Miliband writes that “Five million votes were lost by Labour between 1997 and 2010, for every one voter that Labour lost from the professional classes ... we lost three voters among the poorest, those on benefits and the low paid ... Add in skilled manual workers, and the differential goes to six to one.” Further, he writes that “We can neither win an election with working-class votes alone - New Labour was right about that — nor can we take it for granted.”

Miliband is attempting to do two things here: to present himself as capable of making a clean break from the rotten legacy of Blair and Brown and to present himself as a “safe pair of hands” to the party and public at large.

The outcome of the election is a complicated picture that cannot be solved with number crunching alone. The data shows a significant shift in working class support away from Labour and in many cases towards the Tories. But in the north, the “core vote” remained loyal to Labour. Labour — leaderless and defeated — is currently running at 33% in the polls.

The key political question, therefore, isn’t just winning or retaining working class votes and support but transforming these into political influence and organisation. On this issue, Milliband writes: “Disconnection from voters, including our working-class base, is not just a product of policy error, it is the result of the hollowing out of the movement and party.

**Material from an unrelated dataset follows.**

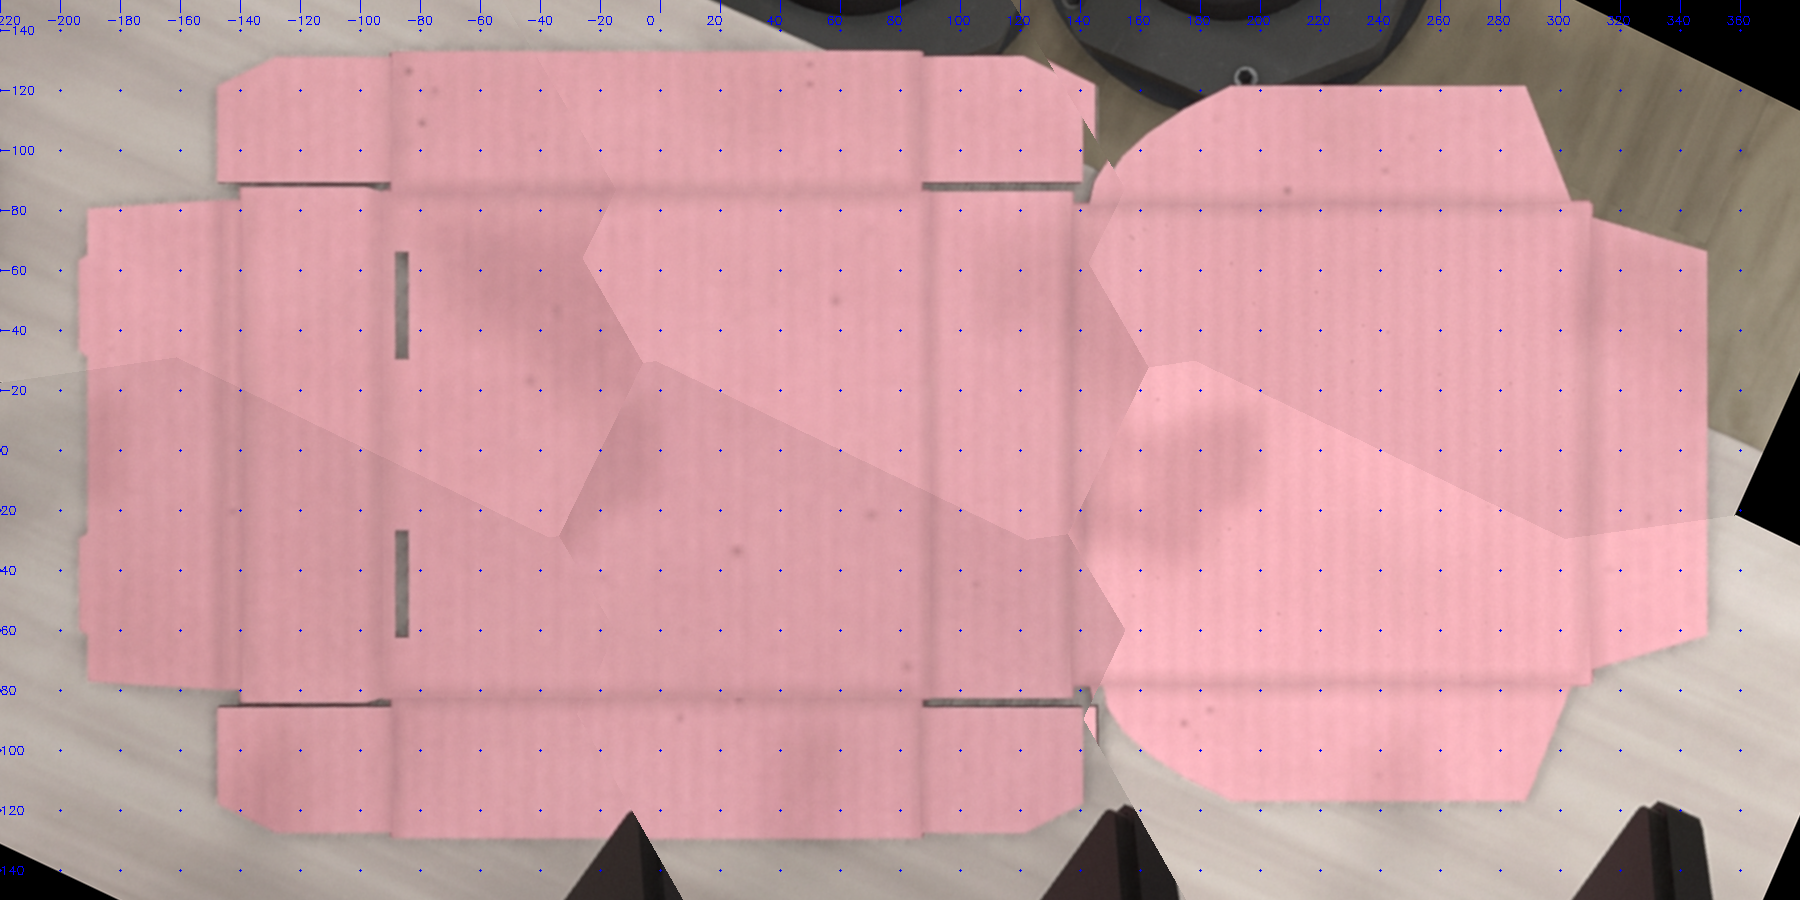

The relationship with the trade union movement need to be built from the ground up.”

But this is not clear-cut call for renewing and expanding party democracy. Miliband says merely that Labour needs to “make the most” of the union link. Miliband is enamoured with the organising methods of the Obama campaign. Some of these methods are already being employed by the various campaign teams.

However, the Obama model and the community organising models in the US on which they are based, all appear to be ephemeral, completely divorced from the logic and politics of actual class struggle. Much of the “Yes We Can” movement built during the US presidential election has vanished.

Exactly what Ed Miliband would do as Labour leader, what deal he’s already struck with trade union leaders (Unison, GMB, and Unite are backing him) or indeed with his older brother remains to be seen. If, as seems likely, his version of “working class representation” is rooted in unrepresentative focus groups, short-term mobilisation and classless “movement building” then the real issues facing our class will not be addressed. We should be ready to push for much more than “soothing words”.